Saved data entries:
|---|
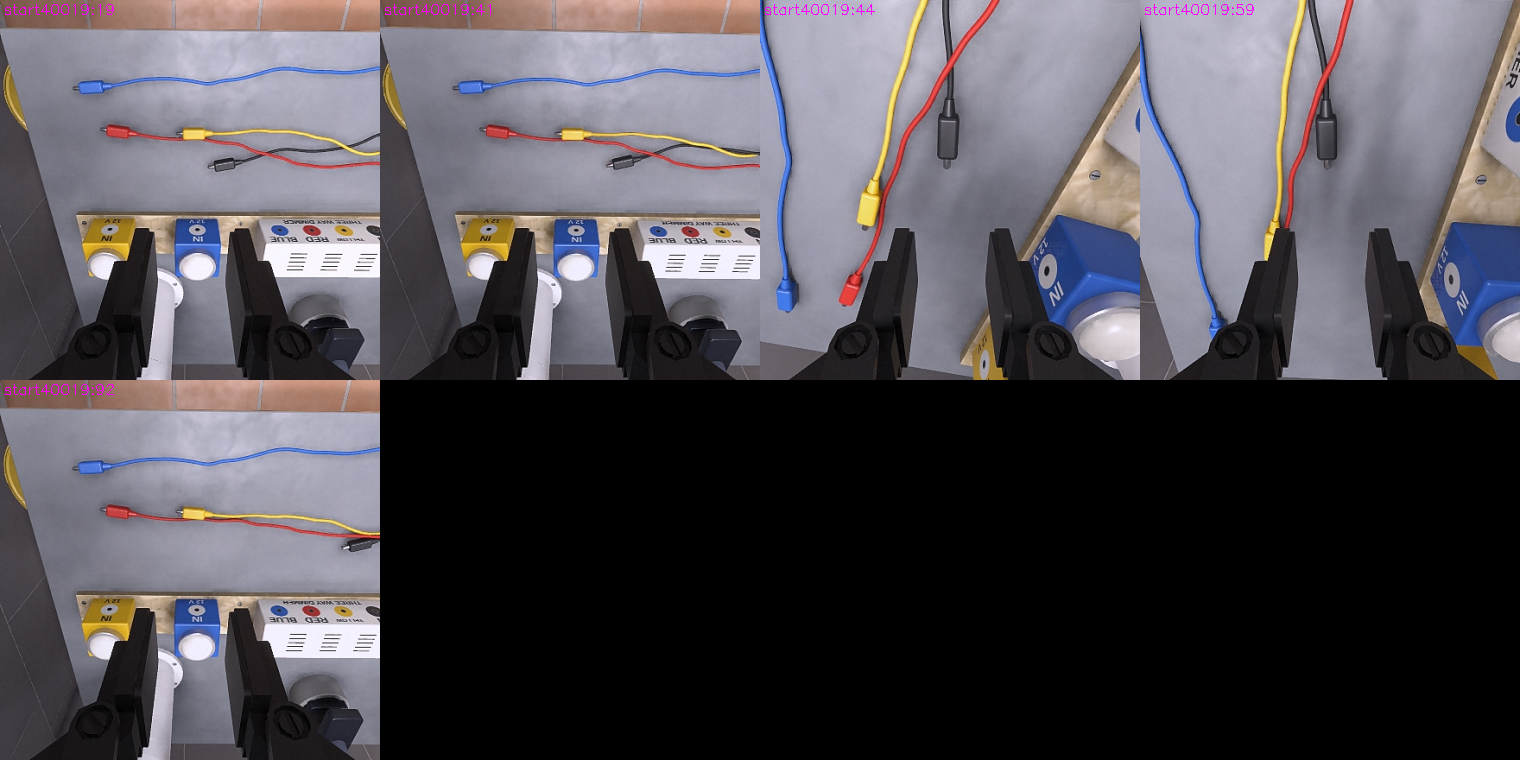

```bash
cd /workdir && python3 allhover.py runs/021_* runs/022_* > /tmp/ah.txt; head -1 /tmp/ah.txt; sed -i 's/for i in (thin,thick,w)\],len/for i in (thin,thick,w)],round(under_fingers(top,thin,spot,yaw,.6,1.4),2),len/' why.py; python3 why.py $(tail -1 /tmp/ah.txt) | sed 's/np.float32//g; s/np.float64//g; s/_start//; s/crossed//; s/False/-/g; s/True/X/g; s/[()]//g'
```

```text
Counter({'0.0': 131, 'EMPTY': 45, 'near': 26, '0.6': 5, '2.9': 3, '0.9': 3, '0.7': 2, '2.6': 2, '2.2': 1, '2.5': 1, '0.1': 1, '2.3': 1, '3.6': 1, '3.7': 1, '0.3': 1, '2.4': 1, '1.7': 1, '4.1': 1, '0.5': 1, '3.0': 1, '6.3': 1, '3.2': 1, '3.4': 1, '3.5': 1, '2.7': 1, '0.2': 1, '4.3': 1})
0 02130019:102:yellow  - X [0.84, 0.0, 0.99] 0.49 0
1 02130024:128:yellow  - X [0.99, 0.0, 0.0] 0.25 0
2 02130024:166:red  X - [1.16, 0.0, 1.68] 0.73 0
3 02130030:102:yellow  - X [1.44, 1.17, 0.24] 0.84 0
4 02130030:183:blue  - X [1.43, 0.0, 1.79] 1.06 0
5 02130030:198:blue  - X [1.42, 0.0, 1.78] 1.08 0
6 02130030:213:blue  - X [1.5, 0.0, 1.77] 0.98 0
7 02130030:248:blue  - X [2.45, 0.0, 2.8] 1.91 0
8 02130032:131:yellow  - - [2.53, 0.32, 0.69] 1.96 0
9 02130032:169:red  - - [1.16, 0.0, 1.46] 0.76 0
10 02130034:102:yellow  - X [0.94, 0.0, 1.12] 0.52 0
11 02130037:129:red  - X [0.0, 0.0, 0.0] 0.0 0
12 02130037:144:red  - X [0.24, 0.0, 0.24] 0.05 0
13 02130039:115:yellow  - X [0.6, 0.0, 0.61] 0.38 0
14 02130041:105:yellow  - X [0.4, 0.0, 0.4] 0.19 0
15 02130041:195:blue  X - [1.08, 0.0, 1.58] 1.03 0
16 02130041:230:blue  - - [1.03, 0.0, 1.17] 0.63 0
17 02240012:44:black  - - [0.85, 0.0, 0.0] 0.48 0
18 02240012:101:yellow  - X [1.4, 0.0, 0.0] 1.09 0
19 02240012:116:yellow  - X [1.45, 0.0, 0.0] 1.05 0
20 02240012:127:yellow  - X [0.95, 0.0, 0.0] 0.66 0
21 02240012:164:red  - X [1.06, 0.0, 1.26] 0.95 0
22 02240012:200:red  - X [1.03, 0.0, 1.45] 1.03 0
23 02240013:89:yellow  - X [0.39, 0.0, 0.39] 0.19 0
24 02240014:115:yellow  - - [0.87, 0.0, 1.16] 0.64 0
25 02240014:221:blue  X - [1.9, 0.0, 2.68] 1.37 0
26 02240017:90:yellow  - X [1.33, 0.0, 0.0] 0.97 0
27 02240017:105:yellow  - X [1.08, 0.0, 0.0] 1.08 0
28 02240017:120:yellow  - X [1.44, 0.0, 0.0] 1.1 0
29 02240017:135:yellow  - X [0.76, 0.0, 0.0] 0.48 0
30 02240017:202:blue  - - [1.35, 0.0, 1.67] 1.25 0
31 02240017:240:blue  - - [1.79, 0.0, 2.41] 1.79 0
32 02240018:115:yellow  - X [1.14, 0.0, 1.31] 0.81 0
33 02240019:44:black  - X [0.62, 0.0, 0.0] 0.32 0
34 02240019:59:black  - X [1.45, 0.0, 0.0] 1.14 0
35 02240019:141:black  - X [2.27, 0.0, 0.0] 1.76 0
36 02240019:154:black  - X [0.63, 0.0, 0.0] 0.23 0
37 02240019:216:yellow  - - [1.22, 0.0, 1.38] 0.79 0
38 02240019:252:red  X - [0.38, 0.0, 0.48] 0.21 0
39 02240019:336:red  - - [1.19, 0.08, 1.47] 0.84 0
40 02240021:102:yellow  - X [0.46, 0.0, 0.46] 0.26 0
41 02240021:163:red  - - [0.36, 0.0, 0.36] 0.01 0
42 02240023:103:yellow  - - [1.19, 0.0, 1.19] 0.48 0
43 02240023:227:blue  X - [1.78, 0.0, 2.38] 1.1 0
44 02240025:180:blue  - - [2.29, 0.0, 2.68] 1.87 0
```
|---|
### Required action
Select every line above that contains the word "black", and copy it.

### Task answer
17 02240012:44:black  - - [0.85, 0.0, 0.0] 0.48 0
33 02240019:44:black  - X [0.62, 0.0, 0.0] 0.32 0
34 02240019:59:black  - X [1.45, 0.0, 0.0] 1.14 0
35 02240019:141:black  - X [2.27, 0.0, 0.0] 1.76 0
36 02240019:154:black  - X [0.63, 0.0, 0.0] 0.23 0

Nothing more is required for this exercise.